Although few in Washington deplored Maduro’s impeachment, Democratic lawmakers criticized the operation as yet another act of ousting a foreign government by a Republican president who may have violated international law.
“The invasion of Venezuela has nothing to do with American security. Venezuela does not pose a threat to the security of the United States,” said Senator Chris Murphy, Democrat of Connecticut. “It’s about enriching Trump’s oil industry and his Wall Street friends. Trump’s foreign policy – in the Middle East, in Russia, in Venezuela – is fundamentally corrupt.”
At their Saturday news conference and in subsequent interviews, Trump and Rubio said targeting Venezuela was in part about restoring U.S. dominance in the Western Hemisphere, reaffirming President Monroe’s philosophy as China and Russia work to strengthen their presence in the region. The Trump administration’s national security strategy, released last month, called for a renewed focus on Latin America after the region was neglected by Washington for decades.
Trump did not specify whether his military actions in the region would end in Caracas, a longtime adversary of the United States, or whether he was prepared to turn American armed forces against America’s allies.

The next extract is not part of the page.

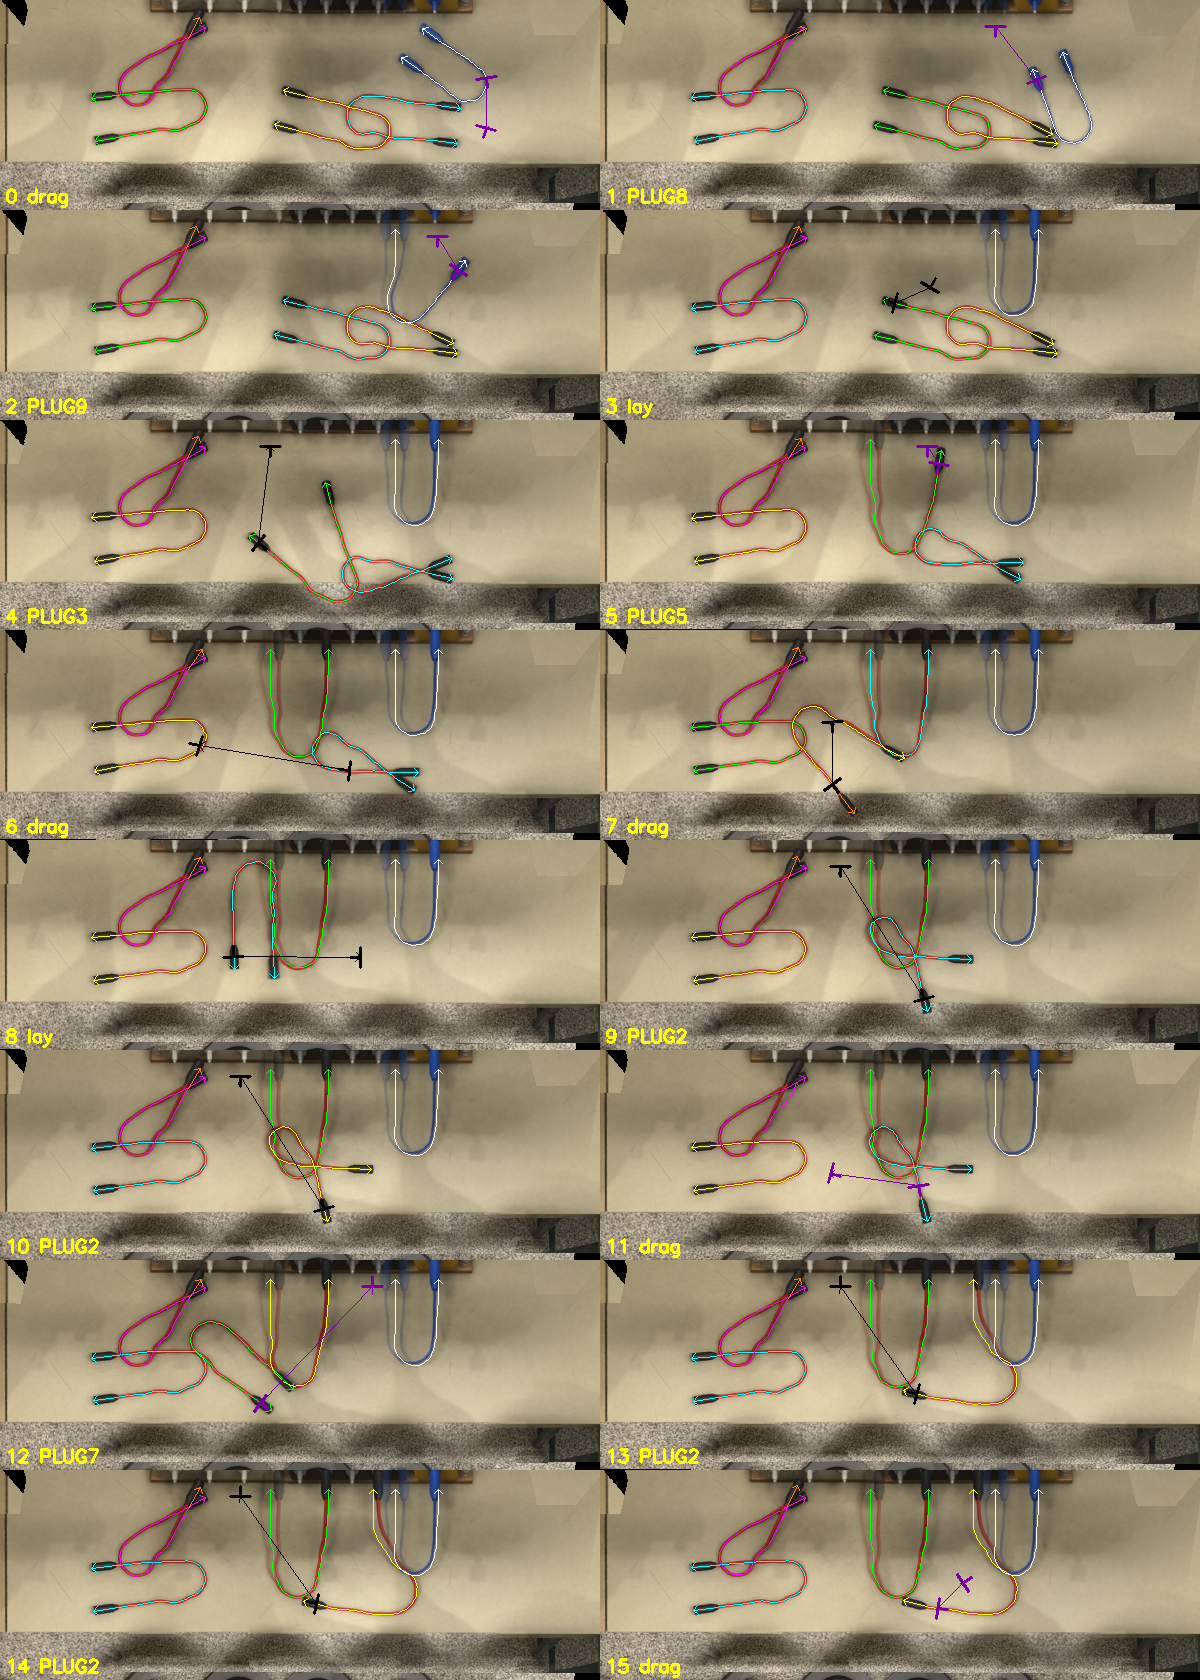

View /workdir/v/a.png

In his interview with The Atlantic, Trump suggested that “individual countries” would be approached on a case-by-case basis. On Saturday, he repeated his threat to the president of Colombia, a major non-NATO ally, to “watch his ass” over an ongoing dispute over Bogota’s counter-drug cooperation.
On Sunday morning, the United Nations Security Council held an urgent meeting to discuss the legality of the US operation in Venezuela.
It was neither Russia nor China – permanent members of the council and longtime competitors – who convened the session, nor France, whose government questioned whether the operation violated international law, but Colombia, a non-permanent member who joined the council less than a week ago.